BOSTON — Male circumcision does not reduce the risk of HIV transmission from HIV-positive men to their female partners, but it does offer some protection to HIV-negative men and their female partners against the acquisition of genital infections associated with the spread of HIV, according to data presented at the 15th Conference on Retroviruses and Opportunistic Infections.
Heralded as “an HIV intervention that can really work,” male circumcision has previously been shown to reduce heterosexual acquisition of HIV in men, said Dr. Maria Wawer, a family health researcher at Johns Hopkins University, Baltimore, and cofounder of the Rakai (Uganda) Health Sciences Program—one of the largest HIV research, prevention, and care programs in Africa.
To determine whether the earlier findings would also hold true with respect to rates of heterosexual transmission of the virus by HIV-positive men to their wives, Dr. Wawer and colleagues randomized more than 1,000 HIV-positive men to immediate or delayed (by 24 months) circumcision and asked the 770 men in the study who were married to invite their wives to participate. A total of 566 wives enrolled, of whom 245 were HIV negative. The investigators' intent-to-treat analysis was based on 165 HIV-discordant couples, including 94 in the male circumcision arm and 71 in the control arm.
The men in the study were examined postoperatively if they underwent circumcision and then at 1, 6, 12, and 24 months, and the women were seen at 6, 12, and 24 months. At follow-up, the cumulative incidence of HIV in wives of circumcised men was actually higher than that observed in the wives of the noncircumcised men, at 13.8 per 100 person-years compared with 9.6 per 100 person-years, respectively.
Although the difference between the two groups was not statistically significant and could be a product of chance, “we were not seeing a trend toward protection that we would have expected and hoped for,” Dr. Wawer said.

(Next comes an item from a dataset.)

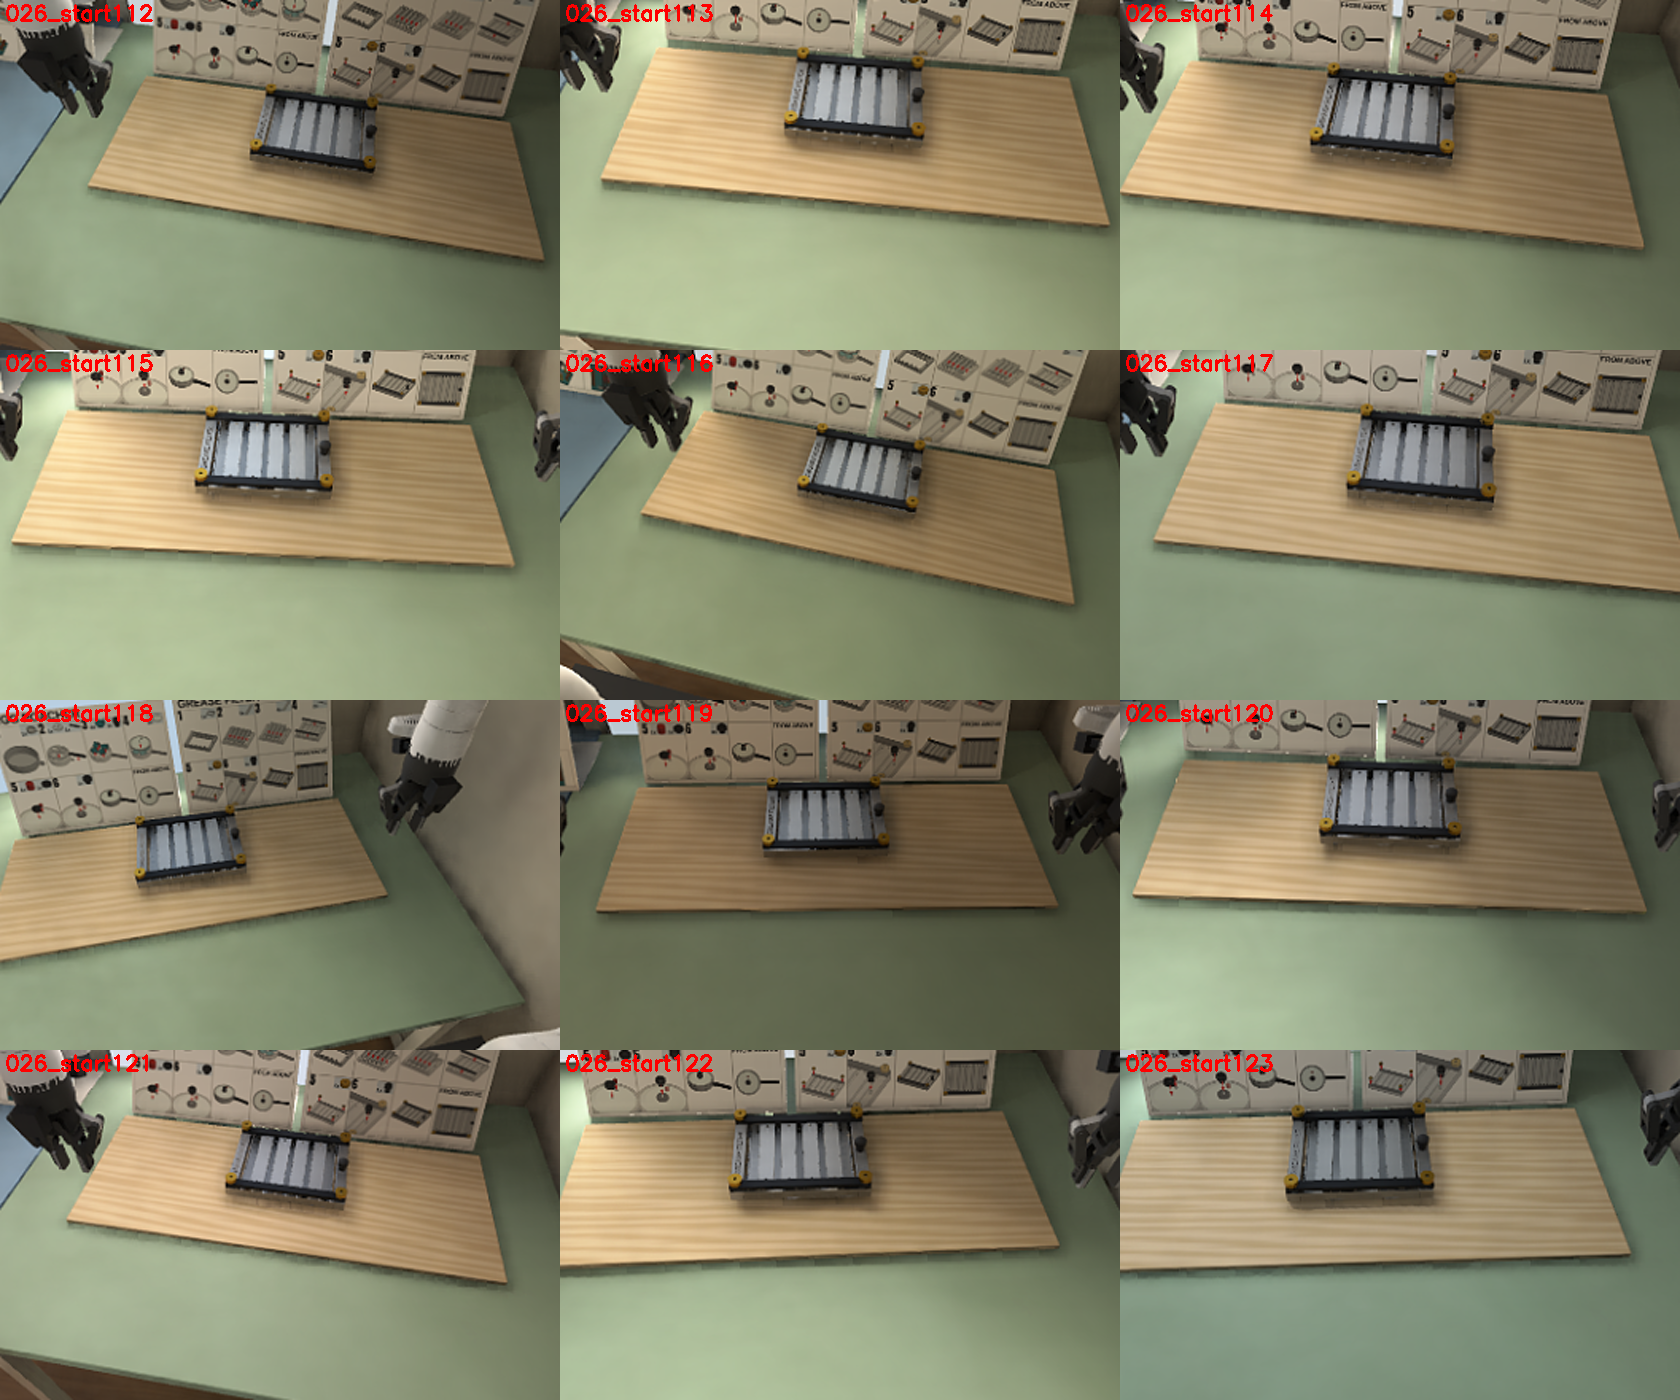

The researchers did observe that in both arms of the study, the incidence of HIV was highest in the first 6 months of follow-up and, in the circumcision arm specifically, the excess transmissions during this period occurred in couples who resumed intercourse more than 5 days before the circumcision wound was certified as fully healed, Dr. Wawer said.
“We're still analyzing the data, but it appears that after 6 months there is a trend toward protection in the circumcision group.” This finding, she noted, stresses the importance of waiting to have sex until the circumcision wound is fully healed to minimize the risk of HIV transmission.
Reporting on another of the Rakai studies that looked at the efficacy of male circumcision in the prevention of herpes simplex virus type 2 (HSV-2) among HSV-2- and HIV-negative men, Dr. Aaron Tobian, also of Johns Hopkins, noted that the relative risk of HSV-2 acquisition among the 1,400 men randomized to immediate circumcision was 7.6%, compared with 10.1% in the 1,387 men randomized to delayed circumcision.
In a nested study comprising 825 wives of men in the circumcision arm and 783 wives of men in the control arm who were followed for 1 year, the respective rates of symptomatic genitourinary disease in the intervention and control arms were 12.5% and 16.8%. The respective prevalence rates of trichomoniasis were 5.9% vs. 11.2%, and rates of bacterial vaginosis were 40.3% and 50.6%. Severe bacterial vaginosis was observed in 2.0% of the intervention wives and 6.5% of the control wives, Dr. Tobian said.
“HSV-2 infections, genital ulcer disease, and bacterial vaginosis are all cofactors for HIV infection,” he said.
By reducing the occurrence of these cofactors, “male circumcision offers some protection against HIV in these women,” he asserted.